Artificial Intelligence

Various practitioners and scholars have defined and redefined Artificial Intelligence (AI). At its core, AI refers to the ability of a machine to perform tasks that would typically require human intelligence. These tasks include learning, reasoning, problem-solving, perception, language understanding, and decision-making.

In 1950, Alan Turing proposed an experiment known as the imitation game. In this game, an interrogator must distinguish between humans and machines based on their responses to questions. By the end of the game, the interrogator must determine which is a human and which is a machine. The machine’s goal is to trick the interrogator into thinking it is human, while the human’s goal is to help the interrogator correctly identify the machine.

The Turing test is still used today as an official test to determine whether a machine can mimic human intelligence. The Loebner Prize was an annual Turing Test competition launched in 1991 by Hugh Loebner, an American inventor and activist. The prize faced criticism over the years because of its methodology and the claim that it awarded “the best” AI system. Critics argued that the competition’s focus on tricking judges into believing an AI was human was not a meaningful measure of AI’s progress or utility.

In 1956, John McCarthy, often called the father of AI, officially established the discipline during a Dartmouth Conference at Dartmouth College. This conference marked the birth of AI as a formal field of study, setting the stage for the following decades of research and development.

Timeline of Artificial Intelligence

1961

Unimate

The Unimate robot revolutionized manufacturing by becoming GM’s first industrial robot on an assembly line. Its ability to perform repetitive tasks with precision and efficiency significantly increased production rates while improving workers’ safety.

1965

Eliza

Joseph Weizenbaum created Eliza, a psychotherapist chatbot to converse with users like a human therapist would. Eliza was designed to imitate human interaction by asking questions and reflecting on what users shared. In reality, Eliza was just a script-based bot, but she fooled many into thinking she could understand human questions and problems.

1960s-70s



First AI Winter

In the late 1960s and early 1970s, AI research faced funding cuts due to unmet expectations and underestimation of task complexity. This led to a focus on specialized areas like expert systems in medicine, chemistry, and law industries.

1980s



Expert Systems

In the 1980s, expert systems gained popularity. The first well-known expert system was Dendral, a program developed at Stanford University to analyze mass spectrometer data to identify chemical compounds. Even though Dendral and subsequent systems were promising, they failed to meet their expectations. Most expert systems had a limited scope, and computers had limited processing power at the time.

Early 1990s



Python and Web Crawlers

In the 1990s, web crawlers were developed to make it more accessible to scrape data from the World Wide Web. In 1991, Guido Van Rossum developed Python, a popular open-source language used in data analytics, software development, and machine learning (amongst many other applications)

Guido Van Rossum
1990s



ALICE (Artificial Linguistic Internet Computer Entity)

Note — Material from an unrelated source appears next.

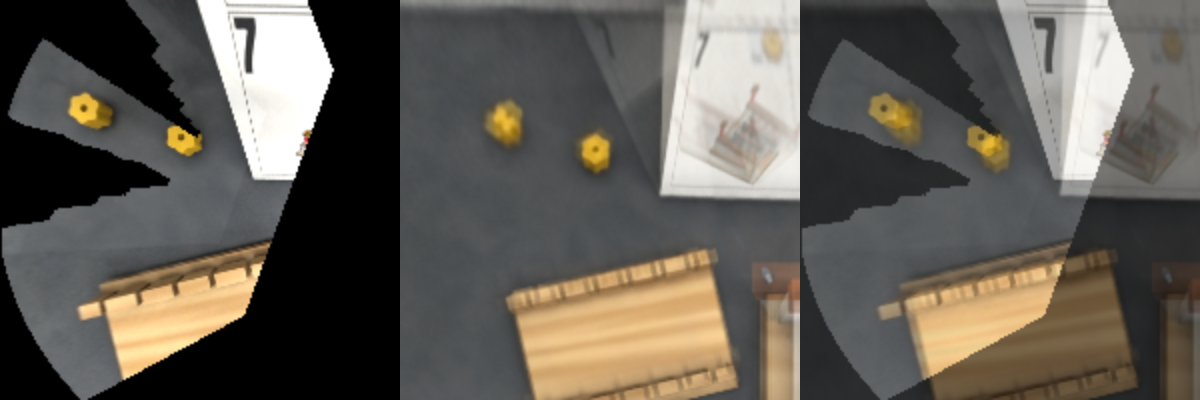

ALICE, a natural language processing chatbot, was created by Richard Wallace. It uses rule-based decision-making to hold conversations and has won several prizes.

1997



DeepBlue

IBM’s Deepblue beats the chess champion Kasparov. The supercomputer ( according to 1990s standards) could evaluate 200 million chess positions per second.

1999



Nvidia

Nvidia markets the first GPU ( Graphics Processing Unit), GeForce 256. The first GPU opened the door for better game graphics and parallel processing, essential for modern AI workflows.

2014



Generative Adversarial Networks

Ian Goodfellow introduced GANs, a groundbreaking approach to generative modeling. GANs, like many other deep learning models, benefitted from GPU acceleration, enabling them to train faster and generate high-quality images, videos, and more.

2015



ResNet (Residual Networks)

Microsoft Research introduced ResNet, a deep learning architecture that won the ImageNet competition and pushed forward the use of deeper neural networks. ResNet’s training required significant computational resources, further popularizing the use of GPUs.

2016



AlphaGo Defeats World Champion

DeepMind’s AlphaGo, powered by GPU-accelerated deep learning, defeated Go champion Lee Sedol. This victory was a landmark in AI, showcasing the power of reinforcement learning and neural networks in solving complex problems.

2017



Transformer Models (Attention is All You Need)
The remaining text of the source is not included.